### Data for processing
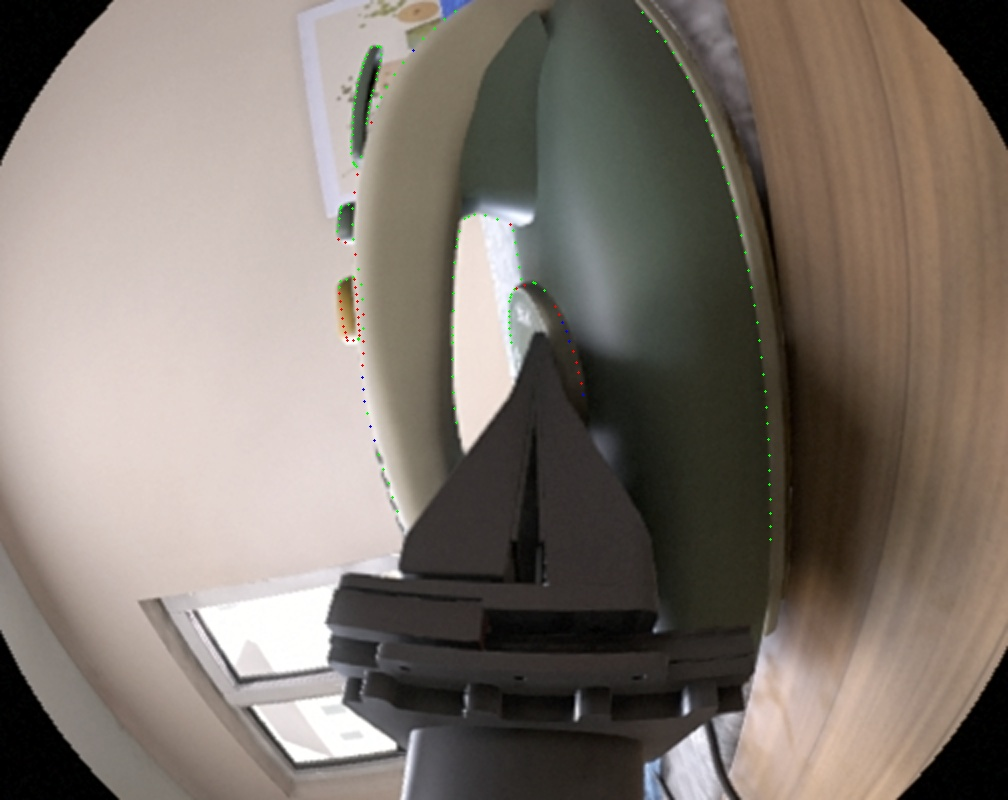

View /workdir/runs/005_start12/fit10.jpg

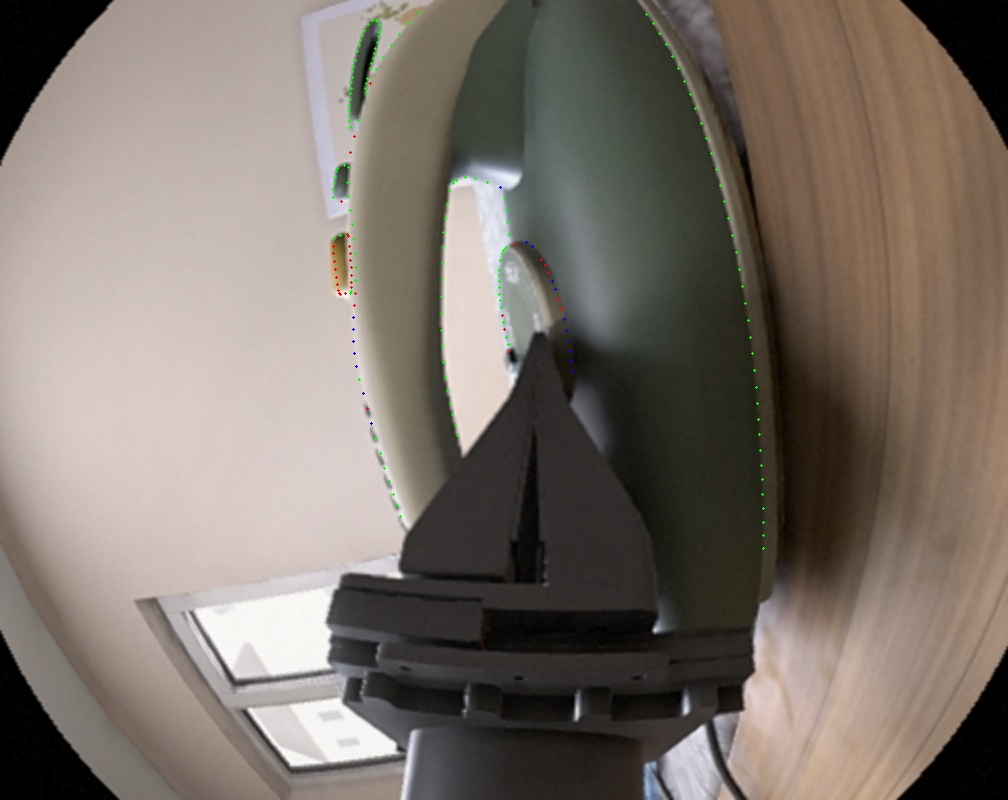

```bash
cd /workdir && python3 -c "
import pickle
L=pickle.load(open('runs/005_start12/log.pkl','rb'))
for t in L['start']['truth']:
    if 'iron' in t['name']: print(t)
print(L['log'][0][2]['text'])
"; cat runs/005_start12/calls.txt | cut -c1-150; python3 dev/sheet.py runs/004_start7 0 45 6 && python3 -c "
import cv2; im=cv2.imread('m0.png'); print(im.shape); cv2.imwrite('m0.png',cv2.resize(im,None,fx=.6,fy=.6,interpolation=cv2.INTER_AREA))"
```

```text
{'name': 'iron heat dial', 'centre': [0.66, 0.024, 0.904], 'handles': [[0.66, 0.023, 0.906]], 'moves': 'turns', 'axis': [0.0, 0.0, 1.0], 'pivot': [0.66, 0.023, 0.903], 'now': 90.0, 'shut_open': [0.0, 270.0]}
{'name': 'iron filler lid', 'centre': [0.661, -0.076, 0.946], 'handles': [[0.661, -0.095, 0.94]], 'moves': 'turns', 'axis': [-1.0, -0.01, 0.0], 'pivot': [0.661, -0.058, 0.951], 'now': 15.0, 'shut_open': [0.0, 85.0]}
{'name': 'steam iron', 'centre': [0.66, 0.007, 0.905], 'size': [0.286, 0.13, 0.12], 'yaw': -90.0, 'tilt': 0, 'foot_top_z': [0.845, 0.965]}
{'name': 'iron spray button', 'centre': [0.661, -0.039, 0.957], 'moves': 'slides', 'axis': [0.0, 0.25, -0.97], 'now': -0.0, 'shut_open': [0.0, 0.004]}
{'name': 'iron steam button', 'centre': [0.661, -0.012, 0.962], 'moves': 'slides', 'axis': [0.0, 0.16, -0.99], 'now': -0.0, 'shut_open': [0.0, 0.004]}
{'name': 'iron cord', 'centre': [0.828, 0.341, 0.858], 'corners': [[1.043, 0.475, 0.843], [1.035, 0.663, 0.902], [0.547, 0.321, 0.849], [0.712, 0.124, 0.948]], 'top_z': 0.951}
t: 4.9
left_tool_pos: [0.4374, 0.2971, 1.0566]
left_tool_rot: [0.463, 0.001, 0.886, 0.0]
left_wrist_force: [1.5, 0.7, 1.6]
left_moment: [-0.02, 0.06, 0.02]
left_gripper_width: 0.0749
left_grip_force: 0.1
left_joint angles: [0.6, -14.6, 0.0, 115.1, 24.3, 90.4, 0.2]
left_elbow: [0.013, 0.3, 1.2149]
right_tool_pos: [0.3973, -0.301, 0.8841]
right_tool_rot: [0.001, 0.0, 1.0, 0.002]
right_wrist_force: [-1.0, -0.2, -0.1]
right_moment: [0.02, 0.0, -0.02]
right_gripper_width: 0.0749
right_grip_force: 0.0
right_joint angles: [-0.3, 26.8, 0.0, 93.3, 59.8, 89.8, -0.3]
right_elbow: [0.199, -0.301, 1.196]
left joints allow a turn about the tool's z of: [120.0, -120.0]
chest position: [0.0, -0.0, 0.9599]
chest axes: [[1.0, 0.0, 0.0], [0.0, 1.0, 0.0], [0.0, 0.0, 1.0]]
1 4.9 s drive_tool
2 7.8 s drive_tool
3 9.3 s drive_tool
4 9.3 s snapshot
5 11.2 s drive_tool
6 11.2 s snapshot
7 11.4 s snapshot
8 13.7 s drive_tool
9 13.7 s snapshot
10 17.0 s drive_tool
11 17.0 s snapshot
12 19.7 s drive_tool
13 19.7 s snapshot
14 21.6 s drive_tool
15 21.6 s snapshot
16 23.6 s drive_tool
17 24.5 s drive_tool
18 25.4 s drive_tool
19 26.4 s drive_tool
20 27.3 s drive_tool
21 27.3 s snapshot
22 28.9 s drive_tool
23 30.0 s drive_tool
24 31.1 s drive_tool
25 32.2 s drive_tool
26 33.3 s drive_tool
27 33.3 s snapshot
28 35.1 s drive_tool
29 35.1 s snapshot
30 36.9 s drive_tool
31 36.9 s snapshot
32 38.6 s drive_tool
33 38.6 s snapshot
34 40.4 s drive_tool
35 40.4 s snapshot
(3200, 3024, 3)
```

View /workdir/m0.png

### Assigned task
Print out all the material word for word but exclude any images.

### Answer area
View /workdir/runs/005_start12/fit10.jpg


```bash
cd /workdir && python3 -c "
import pickle
L=pickle.load(open('runs/005_start12/log.pkl','rb'))
for t in L['start']['truth']:
    if 'iron' in t['name']: print(t)
print(L['log'][0][2]['text'])
"; cat runs/005_start12/calls.txt | cut -c1-150; python3 dev/sheet.py runs/004_start7 0 45 6 && python3 -c "
import cv2; im=cv2.imread('m0.png'); print(im.shape); cv2.imwrite('m0.png',cv2.resize(im,None,fx=.6,fy=.6,interpolation=cv2.INTER_AREA))"
```

```text
{'name': 'iron heat dial', 'centre': [0.66, 0.024, 0.904], 'handles': [[0.66, 0.023, 0.906]], 'moves': 'turns', 'axis': [0.0, 0.0, 1.0], 'pivot': [0.66, 0.023, 0.903], 'now': 90.0, 'shut_open': [0.0, 270.0]}
{'name': 'iron filler lid', 'centre': [0.661, -0.076, 0.946], 'handles': [[0.661, -0.095, 0.94]], 'moves': 'turns', 'axis': [-1.0, -0.01, 0.0], 'pivot': [0.661, -0.058, 0.951], 'now': 15.0, 'shut_open': [0.0, 85.0]}
{'name': 'steam iron', 'centre': [0.66, 0.007, 0.905], 'size': [0.286, 0.13, 0.12], 'yaw': -90.0, 'tilt': 0, 'foot_top_z': [0.845, 0.965]}
{'name': 'iron spray button', 'centre': [0.661, -0.039, 0.957], 'moves': 'slides', 'axis': [0.0, 0.25, -0.97], 'now': -0.0, 'shut_open': [0.0, 0.004]}
{'name': 'iron steam button', 'centre': [0.661, -0.012, 0.962], 'moves': 'slides', 'axis': [0.0, 0.16, -0.99], 'now': -0.0, 'shut_open': [0.0, 0.004]}
{'name': 'iron cord', 'centre': [0.828, 0.341, 0.858], 'corners': [[1.043, 0.475, 0.843], [1.035, 0.663, 0.902], [0.547, 0.321, 0.849], [0.712, 0.124, 0.948]], 'top_z': 0.951}
t: 4.9
left_tool_pos: [0.4374, 0.2971, 1.0566]
left_tool_rot: [0.463, 0.001, 0.886, 0.0]
left_wrist_force: [1.5, 0.7, 1.6]
left_moment: [-0.02, 0.06, 0.02]
left_gripper_width: 0.0749
left_grip_force: 0.1
left_joint angles: [0.6, -14.6, 0.0, 115.1, 24.3, 90.4, 0.2]
left_elbow: [0.013, 0.3, 1.2149]
right_tool_pos: [0.3973, -0.301, 0.8841]
right_tool_rot: [0.001, 0.0, 1.0, 0.002]
right_wrist_force: [-1.0, -0.2, -0.1]
right_moment: [0.02, 0.0, -0.02]
right_gripper_width: 0.0749
right_grip_force: 0.0
right_joint angles: [-0.3, 26.8, 0.0, 93.3, 59.8, 89.8, -0.3]
right_elbow: [0.199, -0.301, 1.196]
left joints allow a turn about the tool's z of: [120.0, -120.0]
chest position: [0.0, -0.0, 0.9599]
chest axes: [[1.0, 0.0, 0.0], [0.0, 1.0, 0.0], [0.0, 0.0, 1.0]]
1 4.9 s drive_tool
2 7.8 s drive_tool
3 9.3 s drive_tool
4 9.3 s snapshot
5 11.2 s drive_tool
6 11.2 s snapshot
7 11.4 s snapshot
8 13.7 s drive_tool
9 13.7 s snapshot
10 17.0 s drive_tool
11 17.0 s snapshot
12 19.7 s drive_tool
13 19.7 s snapshot
14 21.6 s drive_tool
15 21.6 s snapshot
16 23.6 s drive_tool
17 24.5 s drive_tool
18 25.4 s drive_tool
19 26.4 s drive_tool
20 27.3 s drive_tool
21 27.3 s snapshot
22 28.9 s drive_tool
23 30.0 s drive_tool
24 31.1 s drive_tool
25 32.2 s drive_tool
26 33.3 s drive_tool
27 33.3 s snapshot
28 35.1 s drive_tool
29 35.1 s snapshot
30 36.9 s drive_tool
31 36.9 s snapshot
32 38.6 s drive_tool
33 38.6 s snapshot
34 40.4 s drive_tool
35 40.4 s snapshot
(3200, 3024, 3)
```

View /workdir/m0.png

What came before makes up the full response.